Тихона перекосило, как рассохшуюся дверь в коробке. Он попытался отбиться от супруги, но она атаковала отчаянно, с редким упорством, и ему пришлось признать ее силу.

— Не рви меня, — прохрипел он, как в хомуте. — Ни души, ни подхода к человеку. Вся разглажена, как доска…

— Боже, какой ты человек?! — отступила она на шаг, чтобы развести руками. — Ты лентяй и опоек…

— Нельзя так обращаться с человеком, — стоял он на своем. — С душой бы подошла, с добрым словом…

— Да… твою за ногу! Он еще меня учить вздумал, — перебила она его. — Бабу рожать не учат… В конце концов, мой бычок: хочу — веду в поводу, хочу — еду. Быстрей переодевайся, а то как тресну вот этим корытом, — кивнула она на корыто, в котором распаривали комбикорм свиньям.

Тихон попытался привстать, но, видно, сил не хватило: дернулся, как с горшка, и затих.
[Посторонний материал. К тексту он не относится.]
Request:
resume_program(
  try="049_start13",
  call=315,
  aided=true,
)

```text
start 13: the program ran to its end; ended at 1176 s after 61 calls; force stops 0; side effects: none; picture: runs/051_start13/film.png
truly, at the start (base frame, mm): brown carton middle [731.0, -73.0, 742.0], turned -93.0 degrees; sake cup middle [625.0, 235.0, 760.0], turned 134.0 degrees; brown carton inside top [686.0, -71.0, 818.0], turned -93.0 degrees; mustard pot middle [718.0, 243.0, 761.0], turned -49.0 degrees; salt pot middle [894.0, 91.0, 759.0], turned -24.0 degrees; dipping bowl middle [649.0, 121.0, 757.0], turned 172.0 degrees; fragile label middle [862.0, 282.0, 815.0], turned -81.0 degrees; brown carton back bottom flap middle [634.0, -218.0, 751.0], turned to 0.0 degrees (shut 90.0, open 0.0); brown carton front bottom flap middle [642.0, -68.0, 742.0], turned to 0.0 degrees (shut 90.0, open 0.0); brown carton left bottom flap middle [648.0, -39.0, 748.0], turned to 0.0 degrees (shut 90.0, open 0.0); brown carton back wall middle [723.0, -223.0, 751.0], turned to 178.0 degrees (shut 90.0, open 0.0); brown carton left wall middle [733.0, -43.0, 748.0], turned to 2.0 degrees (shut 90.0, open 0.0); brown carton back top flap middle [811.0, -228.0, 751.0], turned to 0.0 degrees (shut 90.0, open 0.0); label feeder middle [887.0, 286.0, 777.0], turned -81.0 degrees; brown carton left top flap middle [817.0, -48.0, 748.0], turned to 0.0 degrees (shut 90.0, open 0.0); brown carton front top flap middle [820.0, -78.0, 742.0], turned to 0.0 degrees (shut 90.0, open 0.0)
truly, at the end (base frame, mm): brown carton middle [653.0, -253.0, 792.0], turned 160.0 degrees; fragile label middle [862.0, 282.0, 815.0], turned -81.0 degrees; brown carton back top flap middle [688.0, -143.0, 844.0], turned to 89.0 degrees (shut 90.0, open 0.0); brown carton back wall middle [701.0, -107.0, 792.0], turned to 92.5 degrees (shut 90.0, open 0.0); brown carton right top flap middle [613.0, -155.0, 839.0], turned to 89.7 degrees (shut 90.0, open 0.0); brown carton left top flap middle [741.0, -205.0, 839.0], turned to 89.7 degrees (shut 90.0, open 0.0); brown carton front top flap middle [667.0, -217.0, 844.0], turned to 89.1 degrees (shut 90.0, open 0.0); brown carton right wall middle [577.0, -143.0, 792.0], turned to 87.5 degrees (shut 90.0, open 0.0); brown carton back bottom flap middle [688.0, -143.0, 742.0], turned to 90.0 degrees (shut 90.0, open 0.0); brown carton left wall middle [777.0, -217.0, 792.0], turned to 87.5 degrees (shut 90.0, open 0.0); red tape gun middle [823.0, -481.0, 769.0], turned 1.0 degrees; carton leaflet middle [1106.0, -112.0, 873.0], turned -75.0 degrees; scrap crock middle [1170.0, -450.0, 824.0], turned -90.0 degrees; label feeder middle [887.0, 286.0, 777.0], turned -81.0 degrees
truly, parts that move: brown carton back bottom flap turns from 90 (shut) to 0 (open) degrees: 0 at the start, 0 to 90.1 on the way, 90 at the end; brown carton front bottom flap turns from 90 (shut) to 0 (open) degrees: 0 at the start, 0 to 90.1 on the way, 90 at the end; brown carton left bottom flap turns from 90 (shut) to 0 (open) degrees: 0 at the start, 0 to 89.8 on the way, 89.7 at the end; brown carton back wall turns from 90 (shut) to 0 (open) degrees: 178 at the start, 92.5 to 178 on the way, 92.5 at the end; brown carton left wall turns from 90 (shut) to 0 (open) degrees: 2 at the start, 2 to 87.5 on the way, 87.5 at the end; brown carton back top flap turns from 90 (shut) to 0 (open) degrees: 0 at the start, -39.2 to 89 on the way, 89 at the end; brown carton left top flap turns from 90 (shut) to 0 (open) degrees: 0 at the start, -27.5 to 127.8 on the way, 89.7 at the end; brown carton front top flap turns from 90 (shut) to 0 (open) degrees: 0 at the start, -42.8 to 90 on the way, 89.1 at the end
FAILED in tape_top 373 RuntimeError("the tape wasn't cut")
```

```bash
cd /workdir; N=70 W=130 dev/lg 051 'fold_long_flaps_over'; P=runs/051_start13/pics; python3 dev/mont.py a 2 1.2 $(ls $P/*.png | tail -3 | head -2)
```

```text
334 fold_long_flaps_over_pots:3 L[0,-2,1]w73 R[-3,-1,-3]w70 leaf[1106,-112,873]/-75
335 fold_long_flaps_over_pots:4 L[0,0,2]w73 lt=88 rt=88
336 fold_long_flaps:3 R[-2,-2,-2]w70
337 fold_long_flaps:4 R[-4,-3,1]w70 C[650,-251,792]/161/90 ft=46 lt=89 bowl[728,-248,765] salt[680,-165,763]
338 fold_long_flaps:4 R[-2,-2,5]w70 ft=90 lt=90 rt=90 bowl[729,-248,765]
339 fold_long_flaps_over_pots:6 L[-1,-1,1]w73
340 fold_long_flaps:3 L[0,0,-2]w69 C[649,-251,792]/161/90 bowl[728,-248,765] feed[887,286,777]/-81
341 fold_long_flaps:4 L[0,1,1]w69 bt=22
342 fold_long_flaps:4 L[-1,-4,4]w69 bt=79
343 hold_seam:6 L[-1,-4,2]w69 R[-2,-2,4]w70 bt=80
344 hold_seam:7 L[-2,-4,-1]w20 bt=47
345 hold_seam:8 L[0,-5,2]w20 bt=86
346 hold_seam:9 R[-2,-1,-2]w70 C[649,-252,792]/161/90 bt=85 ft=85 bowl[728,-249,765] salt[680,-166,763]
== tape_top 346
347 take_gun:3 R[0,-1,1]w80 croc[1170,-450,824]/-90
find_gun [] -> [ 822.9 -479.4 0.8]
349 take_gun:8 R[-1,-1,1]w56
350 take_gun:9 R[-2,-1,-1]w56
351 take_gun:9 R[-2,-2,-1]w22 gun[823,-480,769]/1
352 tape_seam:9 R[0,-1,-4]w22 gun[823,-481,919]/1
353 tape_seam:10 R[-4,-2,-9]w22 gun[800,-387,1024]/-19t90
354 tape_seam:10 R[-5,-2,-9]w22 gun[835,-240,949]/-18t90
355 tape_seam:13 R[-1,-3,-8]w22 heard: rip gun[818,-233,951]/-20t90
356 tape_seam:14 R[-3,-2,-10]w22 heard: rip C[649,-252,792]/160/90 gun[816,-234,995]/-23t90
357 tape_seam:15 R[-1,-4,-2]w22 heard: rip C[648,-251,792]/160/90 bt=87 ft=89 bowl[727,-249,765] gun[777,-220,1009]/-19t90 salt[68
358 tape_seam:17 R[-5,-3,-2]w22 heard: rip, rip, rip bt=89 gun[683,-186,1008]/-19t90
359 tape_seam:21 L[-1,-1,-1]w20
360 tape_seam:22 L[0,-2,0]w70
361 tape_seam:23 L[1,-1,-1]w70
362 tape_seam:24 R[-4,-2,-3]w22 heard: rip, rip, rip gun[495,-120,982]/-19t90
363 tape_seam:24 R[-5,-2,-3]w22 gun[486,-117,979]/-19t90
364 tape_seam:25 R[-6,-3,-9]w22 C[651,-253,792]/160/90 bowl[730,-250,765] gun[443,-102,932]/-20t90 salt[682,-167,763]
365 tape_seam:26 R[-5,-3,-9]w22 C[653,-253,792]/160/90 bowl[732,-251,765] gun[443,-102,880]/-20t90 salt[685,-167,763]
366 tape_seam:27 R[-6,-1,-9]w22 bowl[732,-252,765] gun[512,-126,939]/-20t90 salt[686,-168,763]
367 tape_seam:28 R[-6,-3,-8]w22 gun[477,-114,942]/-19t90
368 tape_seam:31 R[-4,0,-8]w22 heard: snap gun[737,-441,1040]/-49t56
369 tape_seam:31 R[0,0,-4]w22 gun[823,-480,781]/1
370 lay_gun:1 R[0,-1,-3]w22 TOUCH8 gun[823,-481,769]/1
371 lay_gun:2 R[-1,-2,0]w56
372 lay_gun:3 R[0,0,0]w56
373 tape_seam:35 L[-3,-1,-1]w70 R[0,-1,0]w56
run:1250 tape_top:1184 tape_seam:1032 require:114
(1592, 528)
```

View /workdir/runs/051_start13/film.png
Клава засуетилась. Она, закусив губу, бросилась к колодцу, выкрутила ведро из него и круто, с разворота окатила Тихона ледяной водой. Тот взревел, задохнулся.

— Вот чем надо было тебя опохмелить с утра! — хохотала Клава, не видя уже ничего перед собой. — Теперь ты — как огурчик малосольный, а! Ох, артист!

Тихон рычал… Он, как волк, кинулся на нее, но промахнулся и всей грудью, пролетев метра три, навалился на колодезную крышку, словно хотел своротить сруб.

— Вот дурачок, вот дурачок, — отошла она в сторону. — Да разве я могу дать себя в обиду?

И Тихону ничего не оставалось — он смирил свой гнев. Полежав на срубе, он поднялся и нехотя, молчком начал стягивать с себя мокрую рубаху. Штаны, расстегнутые в поясе, сползли с него сами по себе. Он дрожал, но не от злости, а от холода.

— Переодевайся, Тихон, — пожалела она мужа. — Вот тебе все сухое да чистенькое.

Тихон молча переоделся и, ни слова не обронив, поплелся за супругой к автобусной остановке. Скандал, что должен был разразиться во дворе, не состоялся.

— Прости, родной, — добродушно шутила она. — Прости, но концерта не будет. Не будет его по той причине, что сгорела филармония. Дотла сгорела. И дыму нет.

Он прокашлялся.

— Маус, маус, ком хер аус…

— Что ты там бормочешь? — оглянулась она. — Или мне послышалось?

— Я говорю: мышки, мышки, выбегайте, — отозвался он. Ни гнева, ни боли в голосе. — По-немецки ты ни бум-бум…

— А зачем мне понимать по-немецки, — не растерялась Клава. — Ты мне и так объяснишь, по доброй воле… Ну-ка, как там будет: автобус, автобус, объявись поскорей?